New group could help put pressure on Brazilian government to protect rights of Indigenous Peoples

Tribal chief Marcos Verón grew up in flourishing rainforest in Brazil’s Mato Grosso do Sul region. His would be one of the last generations of Indigenous Guarani-Kaiowá peoples to practice their cultural, spiritual, and subsistence lifeways in the resource- and species- rich Amazonian forest that had shaped them. Their thousands-of-years-old culture abruptly collapsed in 1953, wiped out by a rich Brazilian who bulldozed their homelands and cast their people out to make way for a vast cattle ranch.

photo of Guarani-Kaiowá protestPhoto courtesy of CIMI (Indigenous Missionary Council) The Guarani-Kaiowá gather in protest of an attack in Caarapó, Brazil in 2016.

The Guarani-Kaiowá now struggle to survive on the fringes of a society that scorns them.
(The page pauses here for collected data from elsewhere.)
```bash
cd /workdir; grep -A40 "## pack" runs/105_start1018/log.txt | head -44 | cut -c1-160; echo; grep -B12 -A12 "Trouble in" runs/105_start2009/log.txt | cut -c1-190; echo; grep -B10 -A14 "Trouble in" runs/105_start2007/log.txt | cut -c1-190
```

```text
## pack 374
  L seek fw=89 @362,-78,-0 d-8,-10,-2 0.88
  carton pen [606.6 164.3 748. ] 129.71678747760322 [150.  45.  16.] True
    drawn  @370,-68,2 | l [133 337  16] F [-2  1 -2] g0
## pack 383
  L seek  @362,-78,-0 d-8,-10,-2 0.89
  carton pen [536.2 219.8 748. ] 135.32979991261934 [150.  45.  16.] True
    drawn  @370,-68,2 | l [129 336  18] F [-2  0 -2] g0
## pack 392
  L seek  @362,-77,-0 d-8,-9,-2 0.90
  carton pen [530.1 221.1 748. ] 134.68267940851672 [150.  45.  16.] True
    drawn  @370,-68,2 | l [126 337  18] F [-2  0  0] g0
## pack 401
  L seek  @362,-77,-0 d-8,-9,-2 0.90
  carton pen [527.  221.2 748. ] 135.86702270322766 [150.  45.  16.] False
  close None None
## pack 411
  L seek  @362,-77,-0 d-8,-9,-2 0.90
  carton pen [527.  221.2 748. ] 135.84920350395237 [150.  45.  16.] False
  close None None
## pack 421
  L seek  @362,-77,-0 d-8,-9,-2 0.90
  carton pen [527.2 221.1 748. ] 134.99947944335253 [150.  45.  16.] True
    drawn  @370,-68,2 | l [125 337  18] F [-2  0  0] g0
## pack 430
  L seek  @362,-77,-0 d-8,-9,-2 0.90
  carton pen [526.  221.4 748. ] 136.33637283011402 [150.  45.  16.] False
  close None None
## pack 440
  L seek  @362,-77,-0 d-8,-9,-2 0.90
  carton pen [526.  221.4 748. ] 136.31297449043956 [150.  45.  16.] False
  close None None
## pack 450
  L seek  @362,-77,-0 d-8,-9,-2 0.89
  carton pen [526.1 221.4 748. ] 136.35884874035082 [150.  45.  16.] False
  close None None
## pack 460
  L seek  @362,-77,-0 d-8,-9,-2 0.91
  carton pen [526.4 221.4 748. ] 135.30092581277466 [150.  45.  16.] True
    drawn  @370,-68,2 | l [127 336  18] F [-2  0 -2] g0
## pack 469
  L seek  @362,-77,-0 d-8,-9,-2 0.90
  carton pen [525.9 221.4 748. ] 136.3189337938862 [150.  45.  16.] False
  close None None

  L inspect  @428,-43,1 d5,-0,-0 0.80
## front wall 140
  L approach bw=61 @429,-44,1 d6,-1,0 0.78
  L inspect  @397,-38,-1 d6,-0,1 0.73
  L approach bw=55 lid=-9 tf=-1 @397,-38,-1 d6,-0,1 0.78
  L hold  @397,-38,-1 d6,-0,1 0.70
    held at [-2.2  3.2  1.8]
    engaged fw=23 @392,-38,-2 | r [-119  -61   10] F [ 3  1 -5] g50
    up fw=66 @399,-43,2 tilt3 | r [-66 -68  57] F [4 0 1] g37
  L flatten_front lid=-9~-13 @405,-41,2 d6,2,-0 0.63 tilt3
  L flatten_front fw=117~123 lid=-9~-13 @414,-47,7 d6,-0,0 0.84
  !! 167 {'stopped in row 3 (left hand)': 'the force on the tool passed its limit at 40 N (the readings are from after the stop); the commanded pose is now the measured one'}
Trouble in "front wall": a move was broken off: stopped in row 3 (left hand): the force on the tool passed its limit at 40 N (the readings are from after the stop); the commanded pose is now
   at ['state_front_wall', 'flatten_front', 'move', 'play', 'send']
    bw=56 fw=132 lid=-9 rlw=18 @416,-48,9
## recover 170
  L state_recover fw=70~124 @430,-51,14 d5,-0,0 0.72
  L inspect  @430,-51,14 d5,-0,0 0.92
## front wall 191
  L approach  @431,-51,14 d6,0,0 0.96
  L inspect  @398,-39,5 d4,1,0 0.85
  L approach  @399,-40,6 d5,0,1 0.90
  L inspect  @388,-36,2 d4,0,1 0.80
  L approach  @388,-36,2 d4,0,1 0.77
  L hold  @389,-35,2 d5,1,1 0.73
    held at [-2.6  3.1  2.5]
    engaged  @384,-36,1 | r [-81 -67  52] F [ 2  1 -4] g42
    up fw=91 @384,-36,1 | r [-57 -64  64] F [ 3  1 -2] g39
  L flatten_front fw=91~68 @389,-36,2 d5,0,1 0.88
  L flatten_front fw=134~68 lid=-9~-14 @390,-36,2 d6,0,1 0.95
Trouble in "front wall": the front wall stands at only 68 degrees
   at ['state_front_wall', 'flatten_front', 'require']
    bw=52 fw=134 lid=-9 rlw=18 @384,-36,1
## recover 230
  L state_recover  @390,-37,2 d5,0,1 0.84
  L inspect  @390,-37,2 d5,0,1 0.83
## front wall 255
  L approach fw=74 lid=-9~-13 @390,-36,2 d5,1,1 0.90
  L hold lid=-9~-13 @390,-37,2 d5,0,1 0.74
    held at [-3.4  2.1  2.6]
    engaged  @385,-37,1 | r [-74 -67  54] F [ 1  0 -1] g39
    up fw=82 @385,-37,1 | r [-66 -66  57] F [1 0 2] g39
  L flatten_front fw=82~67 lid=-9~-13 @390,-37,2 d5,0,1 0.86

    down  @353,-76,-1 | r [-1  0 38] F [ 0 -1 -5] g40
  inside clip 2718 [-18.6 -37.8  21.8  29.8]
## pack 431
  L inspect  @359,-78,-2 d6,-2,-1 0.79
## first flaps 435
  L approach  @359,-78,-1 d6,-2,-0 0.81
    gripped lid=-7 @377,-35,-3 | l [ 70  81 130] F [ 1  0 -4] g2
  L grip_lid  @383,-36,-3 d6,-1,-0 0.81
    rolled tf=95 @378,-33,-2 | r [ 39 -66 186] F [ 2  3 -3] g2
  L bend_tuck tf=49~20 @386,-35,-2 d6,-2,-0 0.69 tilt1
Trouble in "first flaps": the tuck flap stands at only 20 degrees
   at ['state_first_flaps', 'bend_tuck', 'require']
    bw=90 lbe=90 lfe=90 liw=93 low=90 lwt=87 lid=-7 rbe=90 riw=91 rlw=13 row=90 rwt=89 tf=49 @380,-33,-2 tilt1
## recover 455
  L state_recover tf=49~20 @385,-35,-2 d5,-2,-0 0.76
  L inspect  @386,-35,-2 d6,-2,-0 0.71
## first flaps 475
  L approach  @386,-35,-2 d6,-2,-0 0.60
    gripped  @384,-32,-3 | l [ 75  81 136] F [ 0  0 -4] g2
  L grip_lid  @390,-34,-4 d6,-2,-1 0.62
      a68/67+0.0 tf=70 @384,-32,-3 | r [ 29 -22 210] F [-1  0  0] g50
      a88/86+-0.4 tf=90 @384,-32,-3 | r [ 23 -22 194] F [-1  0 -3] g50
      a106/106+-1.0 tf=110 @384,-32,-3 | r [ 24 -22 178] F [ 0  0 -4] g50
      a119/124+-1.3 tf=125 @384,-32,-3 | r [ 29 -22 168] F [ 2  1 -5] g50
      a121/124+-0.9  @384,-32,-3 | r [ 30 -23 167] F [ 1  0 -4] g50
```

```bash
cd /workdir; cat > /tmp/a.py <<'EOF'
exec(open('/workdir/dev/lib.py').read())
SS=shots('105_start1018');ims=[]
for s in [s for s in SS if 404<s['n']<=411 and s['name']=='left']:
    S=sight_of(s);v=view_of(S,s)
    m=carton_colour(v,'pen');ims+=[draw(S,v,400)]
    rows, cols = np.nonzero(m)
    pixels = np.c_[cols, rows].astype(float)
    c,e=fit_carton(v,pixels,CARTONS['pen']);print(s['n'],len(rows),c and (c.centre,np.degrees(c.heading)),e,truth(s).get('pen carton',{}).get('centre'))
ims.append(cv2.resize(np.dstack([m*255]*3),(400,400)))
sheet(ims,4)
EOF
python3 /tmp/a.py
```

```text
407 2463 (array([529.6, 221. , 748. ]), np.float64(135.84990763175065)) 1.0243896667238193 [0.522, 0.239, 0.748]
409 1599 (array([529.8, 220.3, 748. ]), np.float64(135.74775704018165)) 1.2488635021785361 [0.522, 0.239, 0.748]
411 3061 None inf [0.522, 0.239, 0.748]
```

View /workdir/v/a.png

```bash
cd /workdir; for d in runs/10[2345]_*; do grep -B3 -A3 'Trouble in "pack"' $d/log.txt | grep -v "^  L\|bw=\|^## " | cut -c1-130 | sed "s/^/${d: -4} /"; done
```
Their homes are plastic tarps that line the side of a highway. They are plagued with malnutrition. At least 53 of their children have starved to death in the last dozen years. Their suicide rate, 232 per 100,000 people, is the highest in the world, according to a 2014 study. Most victims are between 15 and 30 years old. One Guarani man told Survival International, “There’s no future, there’s no respect, there are no jobs, and there is no land where we can plant and live. They choose to die because actually, they are already dead inside.”

Verón gave his life trying to help his Guarani-Kaiowá peoples — he was allegedly beaten to death by employees of the rancher in 2003, though three men were acquitted of homicide in the case in 2011. His was one of the first deaths — it’s estimated that roughly 400 Guarani-Kaiowá have been murdered for peacefully protesting and trying to reclaim their ancestral land.

It’s a situation that’s worsened with the election of Brazilian President Michel Temer, Victoria Tauli Corpuz, the UN Special Rapporteur on the Rights of Indigenous Peoples said. Last year, she issued a statement censuring the Brazilian government for its treatment of the Guarani-Kaiowá, and Indigenous Peoples throughout Brazil.

More recently, the European Parliament (EP) has also taken an active role in standing up for rights of Indigenous Peoples. Earlier this month they launched the ‘EP Friendship Group for Indigenous Peoples of Latin America.’ Their action follows a fact-finding mission to Brazil last year organized by the Unrepresented Nations and Peoples Organization (UNPO) for Members of the European Parliament (MEPs), political groups, and high-level officials.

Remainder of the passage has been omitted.